What Is Meta’s AI Pendant and Why It Matters
Meta’s AI pendant is a planned always-listening wearable device, designed to sit on your chest or collar, continuously capture audio from your surroundings, and turn everyday conversations into searchable transcripts and AI-powered reminders. Instead of waiting for voice commands, the pendant would act as a passive microphone that follows you through meetings, social events, and daily tasks, feeding Meta’s AI with a constant stream of spoken context. Reports say the product builds on technology from Limitless, a startup Meta acquired after it created a similar clip-on pendant focused on logging conversations and generating summaries. This positions the Meta AI pendant as a more intimate and persistent companion than a phone or laptop, and even more present than Meta smart glasses, which already blend AI assistance with cameras and microphones worn on your face.

From Smart Glasses to Always-Listening Wearables
Meta’s move into an AI pendant marks a step beyond its Ray-Ban Meta smart glasses and other Reality Labs products, shifting from face-worn devices to closer-to-body wearables that prioritize audio over cameras. Where smart glasses aim to bring AI to what you see, the pendant focuses on what you say and hear, positioning itself as a personal memory aid that can recall conversations, meetings, and ideas without manual note-taking. According to The Information, Meta aims to start testing the pendant within the next year, suggesting it sees continuous audio capture as a core feature of next-wave AI wearables.

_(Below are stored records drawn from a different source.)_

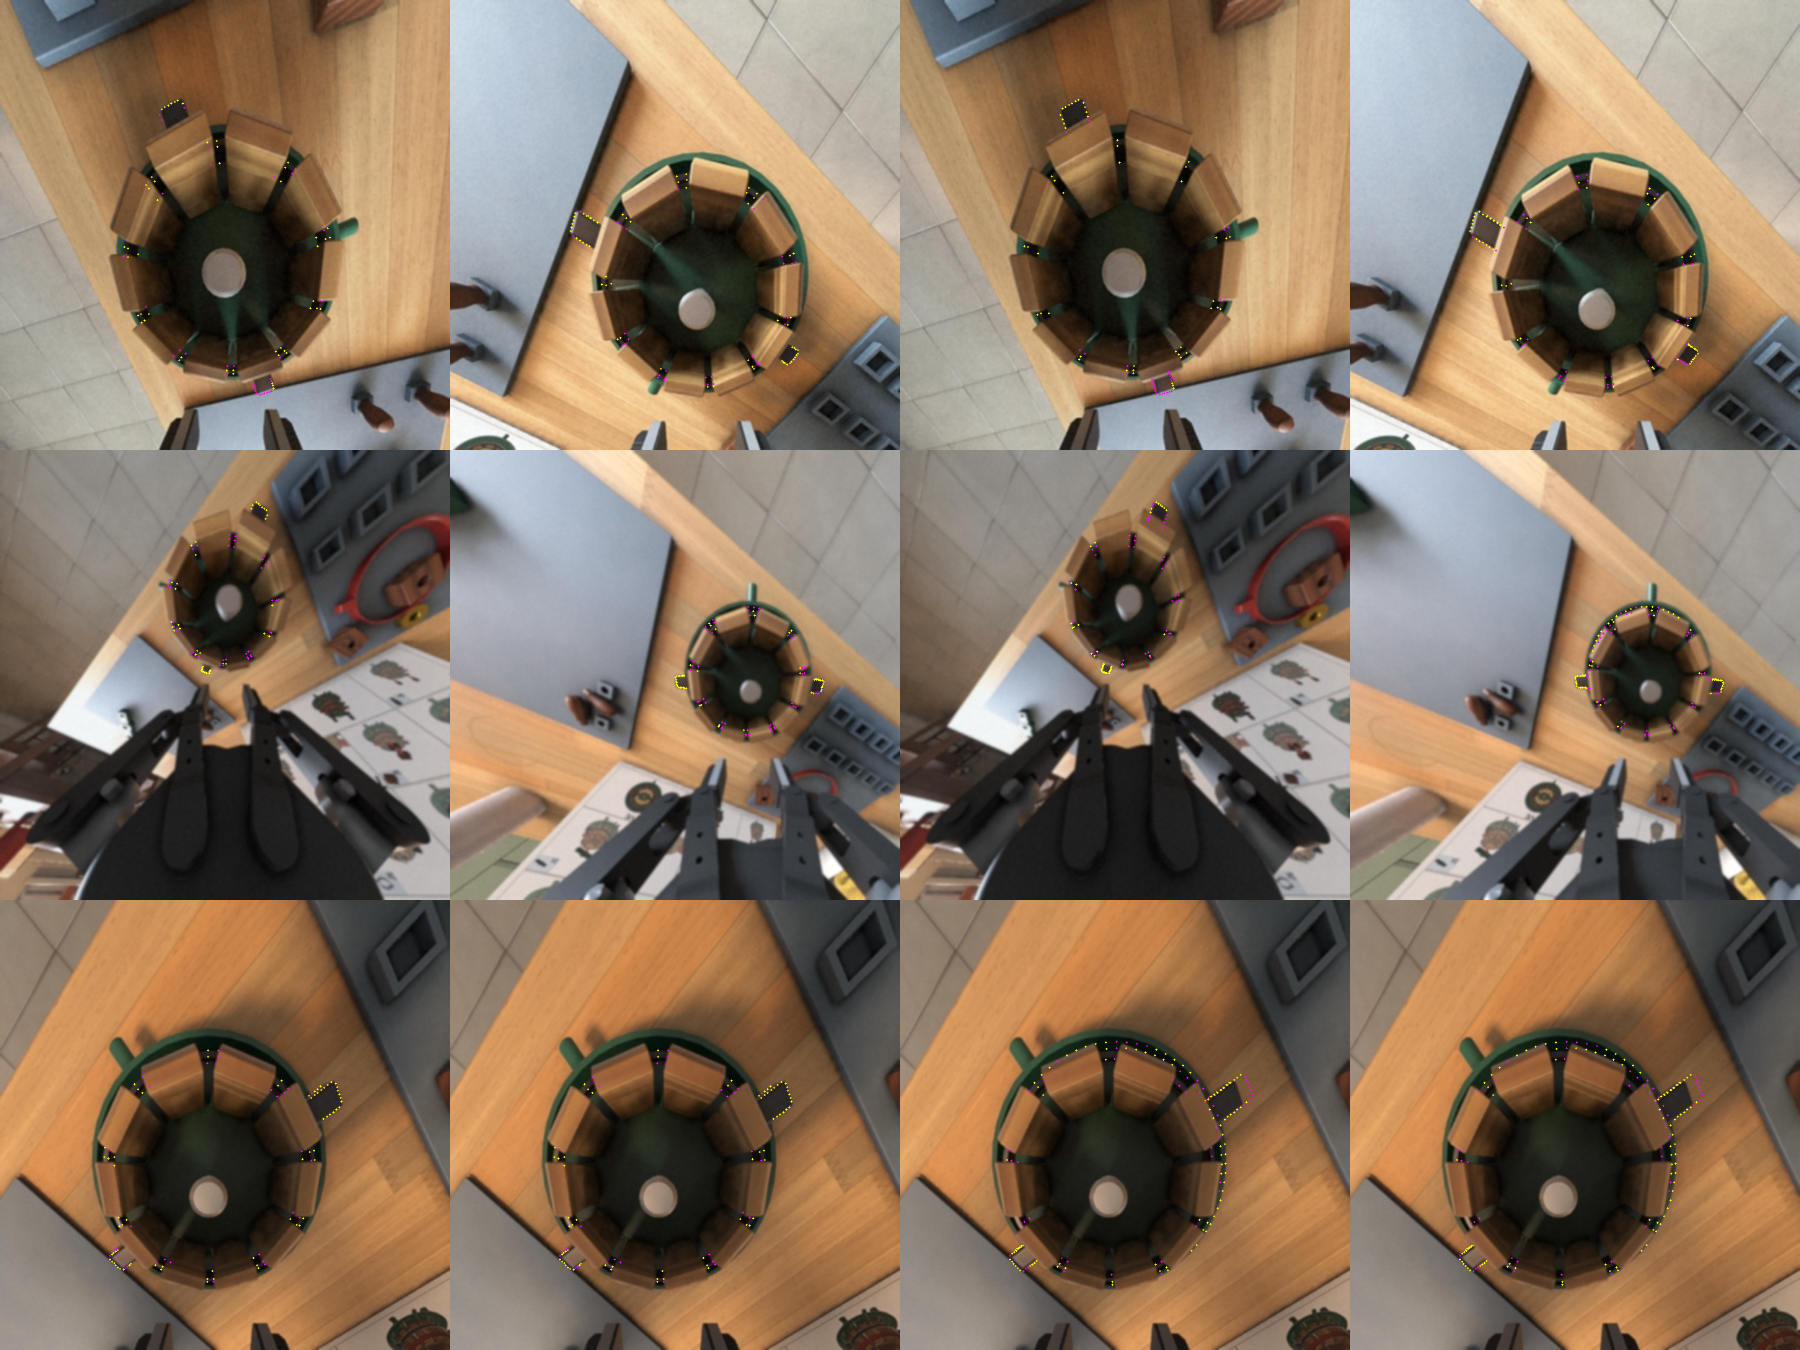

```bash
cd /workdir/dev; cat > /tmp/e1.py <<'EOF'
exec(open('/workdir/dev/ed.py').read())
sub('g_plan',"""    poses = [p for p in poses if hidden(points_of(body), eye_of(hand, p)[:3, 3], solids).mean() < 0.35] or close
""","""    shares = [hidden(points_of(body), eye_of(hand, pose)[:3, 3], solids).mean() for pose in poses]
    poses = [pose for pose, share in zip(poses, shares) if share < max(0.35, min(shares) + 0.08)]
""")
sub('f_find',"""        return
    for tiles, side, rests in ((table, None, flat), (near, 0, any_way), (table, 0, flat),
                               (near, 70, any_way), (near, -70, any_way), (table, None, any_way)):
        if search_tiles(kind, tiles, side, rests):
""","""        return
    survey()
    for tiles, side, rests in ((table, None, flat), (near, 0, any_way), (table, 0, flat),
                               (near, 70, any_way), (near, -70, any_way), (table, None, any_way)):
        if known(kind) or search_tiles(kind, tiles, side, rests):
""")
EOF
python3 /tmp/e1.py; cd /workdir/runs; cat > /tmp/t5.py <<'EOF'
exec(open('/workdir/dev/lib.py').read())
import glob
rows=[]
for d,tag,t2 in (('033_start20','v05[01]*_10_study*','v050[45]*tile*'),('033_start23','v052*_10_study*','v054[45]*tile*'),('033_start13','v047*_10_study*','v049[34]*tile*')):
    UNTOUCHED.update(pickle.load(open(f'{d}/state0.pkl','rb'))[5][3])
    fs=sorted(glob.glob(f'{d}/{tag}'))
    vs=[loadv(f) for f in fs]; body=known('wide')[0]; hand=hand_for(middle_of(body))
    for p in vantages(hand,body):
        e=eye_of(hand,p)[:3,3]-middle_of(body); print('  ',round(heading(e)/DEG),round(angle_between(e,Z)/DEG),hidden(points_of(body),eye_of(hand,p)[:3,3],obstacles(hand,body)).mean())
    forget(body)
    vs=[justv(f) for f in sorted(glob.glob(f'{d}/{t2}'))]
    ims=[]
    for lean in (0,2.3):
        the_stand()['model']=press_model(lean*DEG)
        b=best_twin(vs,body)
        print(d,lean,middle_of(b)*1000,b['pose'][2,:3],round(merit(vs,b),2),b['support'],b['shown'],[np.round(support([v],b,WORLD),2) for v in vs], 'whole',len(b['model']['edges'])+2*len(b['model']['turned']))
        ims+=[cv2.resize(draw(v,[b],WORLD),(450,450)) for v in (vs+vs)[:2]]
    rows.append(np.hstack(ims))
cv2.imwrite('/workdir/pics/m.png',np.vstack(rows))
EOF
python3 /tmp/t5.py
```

At the same time, Meta is preparing several new smart glasses models, signaling that the pendant is not a replacement, but a new layer in a wider ecosystem of always-available Meta AI assistants.

How Meta Plans to Use the Pendant at Work
Beyond consumer use, Meta appears to see the AI pendant and new Meta smart glasses as tools for productivity and enterprise workflows. Internal plans describe a Wearables for Work subscription aimed at companies, with features such as automated meeting transcription, note-taking support, and links into workplace platforms. In that scenario, an always-listening wearable becomes a corporate assistant: logging calls, capturing action items, and syncing discussions into project systems. Paired with the pendant’s Limitless-inspired ability to summarize long stretches of audio, this could appeal to knowledge workers who spend their day in meetings and calls. Meta is also said to be developing an internal AI agent, codenamed Hatch, which could further connect pendant and glasses data into Meta’s wider AI services, turning captured speech into searchable knowledge across teams and organizations.

Privacy Questions Around an Always-Listening Wearable
The Meta AI pendant also brings some of the sharpest AI wearable privacy concerns so far. Unlike devices that wait for a wake word or require a button press, this always-listening wearable is built around continuous audio capture from people nearby, many of whom will not realize they are within range of a microphone. That raises questions about consent, local laws on recording, and how long data is kept and processed once it reaches Meta’s systems. Earlier debates about cameras on Meta smart glasses already showed unease with recording strangers in public spaces. A pendant removes the visible lens but replaces it with constant listening, which can feel even more intrusive. How Meta explains indicators, opt-out options, and data retention policies will likely determine whether the pendant escapes the niche fate of earlier AI recorders.
Can Meta Turn Experimental Wearables Into a Sustainable Business?
The pendant project arrives as Meta’s Reality Labs faces pressure to prove that wearables can support a long-term business. Reports say the division lost USD 19 billion (approx. RM87 billion) in 2025, even as Meta continues to invest heavily in smart glasses, VR headsets, and experimental AI hardware. That makes the Meta AI pendant and new glasses lines part of a larger bet: that people will accept more intimate, always-on devices in exchange for memory assistance and productivity gains. AI pendants from other companies have struggled to find mainstream audiences, often limited by short battery life, unclear value, and privacy fears. For Meta, success may depend on whether it can tie the pendant and Wearables for Work into everyday tools people already use, so the always-listening model feels like practical help rather than constant surveillance.